Upaya ini dilakukan seiring meningkatnya intensitas hujan dalam beberapa hari terakhir yang berpotensi berlangsung lama.
Gubernur DKI Jakarta Pramono Anung menegaskan pentingnya pelaksanaan modifikasi cuaca tidak hanya dilakukan di wilayah udara Jakarta, tetapi juga diperluas ke kawasan penyangga.
Menurutnya, hujan dengan intensitas tinggi yang terjadi di daerah sekitar turut berkontribusi terhadap peningkatan debit air yang mengalir ke Jakarta.
“Kami sudah meminta BMKG agar konsentrasi modifikasi cuaca tidak hanya di Jakarta.
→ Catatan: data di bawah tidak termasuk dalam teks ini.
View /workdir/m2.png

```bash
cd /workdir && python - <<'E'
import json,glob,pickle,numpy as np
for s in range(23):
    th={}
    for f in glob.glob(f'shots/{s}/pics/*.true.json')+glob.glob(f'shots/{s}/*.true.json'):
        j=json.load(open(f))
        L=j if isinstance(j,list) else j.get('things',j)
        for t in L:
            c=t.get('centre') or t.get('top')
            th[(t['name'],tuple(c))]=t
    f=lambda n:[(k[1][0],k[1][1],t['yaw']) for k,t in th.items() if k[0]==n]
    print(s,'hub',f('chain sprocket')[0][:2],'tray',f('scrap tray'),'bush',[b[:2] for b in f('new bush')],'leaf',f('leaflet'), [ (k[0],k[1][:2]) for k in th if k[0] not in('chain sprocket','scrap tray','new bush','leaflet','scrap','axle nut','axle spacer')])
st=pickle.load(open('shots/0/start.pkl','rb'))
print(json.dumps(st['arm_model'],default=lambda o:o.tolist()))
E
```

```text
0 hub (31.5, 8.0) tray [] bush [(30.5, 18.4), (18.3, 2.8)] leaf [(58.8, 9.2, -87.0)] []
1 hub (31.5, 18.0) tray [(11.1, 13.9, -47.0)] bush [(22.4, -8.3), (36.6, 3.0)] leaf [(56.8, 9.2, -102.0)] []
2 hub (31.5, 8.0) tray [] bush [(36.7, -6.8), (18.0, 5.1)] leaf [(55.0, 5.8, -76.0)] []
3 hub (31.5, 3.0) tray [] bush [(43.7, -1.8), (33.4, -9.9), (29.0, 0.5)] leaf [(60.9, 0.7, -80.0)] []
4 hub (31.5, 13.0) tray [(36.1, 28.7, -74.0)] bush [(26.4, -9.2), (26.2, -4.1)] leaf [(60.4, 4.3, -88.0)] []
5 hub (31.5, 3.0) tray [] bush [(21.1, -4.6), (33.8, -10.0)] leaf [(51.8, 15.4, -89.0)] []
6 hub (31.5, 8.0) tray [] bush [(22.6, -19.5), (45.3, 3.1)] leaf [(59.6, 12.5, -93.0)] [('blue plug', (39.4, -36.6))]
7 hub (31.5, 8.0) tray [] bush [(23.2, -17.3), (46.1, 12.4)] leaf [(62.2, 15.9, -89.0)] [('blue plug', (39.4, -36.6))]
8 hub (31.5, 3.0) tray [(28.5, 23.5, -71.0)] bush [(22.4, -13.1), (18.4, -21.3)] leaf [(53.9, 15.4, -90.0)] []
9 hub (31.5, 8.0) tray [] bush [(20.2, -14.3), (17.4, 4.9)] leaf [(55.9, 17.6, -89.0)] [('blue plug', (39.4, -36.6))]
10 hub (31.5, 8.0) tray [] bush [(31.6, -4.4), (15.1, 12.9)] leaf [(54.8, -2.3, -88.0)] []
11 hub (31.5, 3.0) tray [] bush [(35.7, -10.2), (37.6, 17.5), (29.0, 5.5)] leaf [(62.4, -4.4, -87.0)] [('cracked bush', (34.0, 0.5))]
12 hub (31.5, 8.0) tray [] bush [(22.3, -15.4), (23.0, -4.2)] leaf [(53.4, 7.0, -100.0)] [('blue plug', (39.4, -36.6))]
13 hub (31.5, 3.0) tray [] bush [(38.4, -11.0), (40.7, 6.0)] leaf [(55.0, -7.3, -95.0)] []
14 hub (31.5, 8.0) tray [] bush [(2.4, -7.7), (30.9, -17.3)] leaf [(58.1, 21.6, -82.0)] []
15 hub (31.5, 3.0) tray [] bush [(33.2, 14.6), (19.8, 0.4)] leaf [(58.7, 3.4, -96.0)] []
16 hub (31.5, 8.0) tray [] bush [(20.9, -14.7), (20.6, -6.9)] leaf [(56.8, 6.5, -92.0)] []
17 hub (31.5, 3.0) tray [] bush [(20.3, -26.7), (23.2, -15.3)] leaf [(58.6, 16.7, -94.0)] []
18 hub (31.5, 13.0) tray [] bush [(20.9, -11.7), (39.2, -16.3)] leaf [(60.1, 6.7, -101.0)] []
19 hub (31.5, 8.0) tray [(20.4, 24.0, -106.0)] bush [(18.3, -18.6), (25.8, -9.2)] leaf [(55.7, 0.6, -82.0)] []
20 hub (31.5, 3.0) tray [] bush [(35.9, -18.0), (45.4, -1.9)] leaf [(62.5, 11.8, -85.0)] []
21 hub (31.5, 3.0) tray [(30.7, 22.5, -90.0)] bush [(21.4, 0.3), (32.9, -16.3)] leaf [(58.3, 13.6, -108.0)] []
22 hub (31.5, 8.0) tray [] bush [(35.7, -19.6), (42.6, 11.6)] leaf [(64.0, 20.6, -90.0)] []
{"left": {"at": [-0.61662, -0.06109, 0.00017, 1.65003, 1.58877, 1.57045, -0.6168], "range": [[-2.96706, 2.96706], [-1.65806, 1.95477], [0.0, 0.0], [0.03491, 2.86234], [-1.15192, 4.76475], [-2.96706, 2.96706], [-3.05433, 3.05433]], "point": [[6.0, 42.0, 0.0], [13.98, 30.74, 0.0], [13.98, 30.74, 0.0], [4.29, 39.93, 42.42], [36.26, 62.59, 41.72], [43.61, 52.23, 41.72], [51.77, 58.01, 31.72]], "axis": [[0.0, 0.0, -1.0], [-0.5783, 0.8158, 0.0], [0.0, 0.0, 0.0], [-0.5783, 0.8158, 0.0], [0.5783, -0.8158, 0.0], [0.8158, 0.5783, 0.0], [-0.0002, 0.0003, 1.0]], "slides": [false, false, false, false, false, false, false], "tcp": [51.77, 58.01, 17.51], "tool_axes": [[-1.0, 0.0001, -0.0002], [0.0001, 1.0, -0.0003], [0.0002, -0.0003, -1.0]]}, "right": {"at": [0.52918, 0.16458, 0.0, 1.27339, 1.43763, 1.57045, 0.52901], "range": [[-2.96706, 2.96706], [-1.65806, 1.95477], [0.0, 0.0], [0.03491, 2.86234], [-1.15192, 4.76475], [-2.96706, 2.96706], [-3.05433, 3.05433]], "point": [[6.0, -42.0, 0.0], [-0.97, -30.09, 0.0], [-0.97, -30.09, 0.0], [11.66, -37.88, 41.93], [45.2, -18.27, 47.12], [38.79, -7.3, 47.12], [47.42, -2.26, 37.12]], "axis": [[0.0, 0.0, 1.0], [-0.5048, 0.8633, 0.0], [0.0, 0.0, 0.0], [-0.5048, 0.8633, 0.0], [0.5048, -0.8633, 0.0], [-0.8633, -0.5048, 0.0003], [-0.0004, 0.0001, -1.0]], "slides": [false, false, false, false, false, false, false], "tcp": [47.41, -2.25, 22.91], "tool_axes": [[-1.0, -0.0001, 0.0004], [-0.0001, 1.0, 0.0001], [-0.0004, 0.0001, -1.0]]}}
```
Wilayah penyangga seperti Tangerang, Bekasi, Bogor, dan Depok juga perlu dilakukan modifikasi cuaca,” ujar Pramono saat ditemui di Hotel Pullman, Jakarta Barat, Kamis (22/1).
Pramono menjelaskan, Pemprov DKI saat ini memfokuskan operasi modifikasi cuaca di wilayah Jakarta, sementara BMKG mengoordinasikan pelaksanaan OMC di luar wilayah administrasi Ibu Kota.
Langkah ini dinilai penting agar pengendalian curah hujan dapat dilakukan secara lebih menyeluruh dan terintegrasi.
Ia mengungkapkan bahwa pemantauan potensi hujan lebat dilakukan sejak pagi hari melalui koordinasi intensif dengan BMKG dan Pemerintah Pusat.